Automatically, whenever a new User is created : use signals, as described in the docs
Automatically, whenever the profile is accessed from an user instance : use AutoOneToOneField, and access the profile using user.userprofile instead of user.get_profile()
Manually. But don't forget an user might have no UserProfile associated yet, so user.get_profile() might raise a DoesNotExist exception.
When they do this, where does the related User get created?
It doesn't. You have to create it explicitely.
This idea of asking somebody to sign up for an account, and then create a MyUserProfile with a form that asks for the password, username, email, et al, and then in my view creating 2 different objects (MyUserProfile and User) with different parts of the form data. I mean I shouldn't have a User form right?

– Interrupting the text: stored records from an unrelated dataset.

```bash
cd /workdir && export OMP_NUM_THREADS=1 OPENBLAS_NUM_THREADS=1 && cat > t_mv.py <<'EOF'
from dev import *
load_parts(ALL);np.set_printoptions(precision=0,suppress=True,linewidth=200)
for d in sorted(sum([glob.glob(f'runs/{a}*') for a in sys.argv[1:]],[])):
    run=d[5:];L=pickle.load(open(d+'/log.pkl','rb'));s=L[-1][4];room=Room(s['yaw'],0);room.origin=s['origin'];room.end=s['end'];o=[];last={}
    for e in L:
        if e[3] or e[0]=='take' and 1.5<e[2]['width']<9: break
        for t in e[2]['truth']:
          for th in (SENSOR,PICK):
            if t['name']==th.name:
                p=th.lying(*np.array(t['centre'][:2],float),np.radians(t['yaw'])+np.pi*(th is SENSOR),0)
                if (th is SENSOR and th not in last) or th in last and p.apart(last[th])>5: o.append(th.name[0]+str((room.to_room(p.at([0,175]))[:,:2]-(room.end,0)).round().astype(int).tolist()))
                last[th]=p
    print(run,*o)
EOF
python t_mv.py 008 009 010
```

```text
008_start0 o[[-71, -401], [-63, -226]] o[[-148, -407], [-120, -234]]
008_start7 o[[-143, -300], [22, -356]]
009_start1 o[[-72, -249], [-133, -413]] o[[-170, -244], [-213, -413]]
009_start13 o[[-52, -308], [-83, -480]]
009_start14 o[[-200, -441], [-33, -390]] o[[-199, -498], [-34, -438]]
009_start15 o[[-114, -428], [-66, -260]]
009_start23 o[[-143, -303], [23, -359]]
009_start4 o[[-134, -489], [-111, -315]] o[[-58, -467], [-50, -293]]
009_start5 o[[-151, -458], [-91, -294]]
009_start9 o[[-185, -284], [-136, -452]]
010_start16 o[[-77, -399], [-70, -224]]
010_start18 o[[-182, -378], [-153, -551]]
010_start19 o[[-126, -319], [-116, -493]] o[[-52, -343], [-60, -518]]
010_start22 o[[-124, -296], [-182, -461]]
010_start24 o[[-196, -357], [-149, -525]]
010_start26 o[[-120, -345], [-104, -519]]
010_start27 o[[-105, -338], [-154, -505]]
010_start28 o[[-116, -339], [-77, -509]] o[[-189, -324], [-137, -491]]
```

Why not? You want here to create an User and his associated profile in one go, right? You could eventually use directly the POST data, or use a Form to access to the fields, or even better, use 2 ModelForm (one for User, one for UserProfile) that you will process in the same view (maybe this question can help?)
Maybe there is a good example of this sort of thing being done on some open source project.
I suggest you check out django-registration and django-profiles.
Note
You have another way of adding information to an User object, by extending the model itsel. It will allow you to put your extra fields directly in the user model and might be easier for you to understand and use.
I won't dive into details here, have a look at that tutorial for more informations.
Other questions
I tried to use AutoOneToOneField from django-annoying, but I have no idea where all the User's attributes get set or how to decide which User object to attach to it. This stuff is driving me crazy
See above on how to use it. If you feel uncomfortable with it, the best is to follow the documentation, which recommend using a ForeignKey with unique=True in user profiles.
Also, do I need to use the sites app to do this stuff
From the site framework docs : Use it if your single Django installation powers more than one site and you need to differentiate between those sites in some way.
and finally does a "super user" have all permissions to everything (I don't want people from Account "Acme" to access account "Microshaft" objects)?
Again, from the docs, Designates that this user has all permissions without explicitly assigning them. That means that everywhere Django is using the built-in permission system (e.g. default administration pages), a super-user will be authorized.
In views you're writing yourself, or if you tweak some ModelAdmin, it's up to you to decide how you are going to check permissions.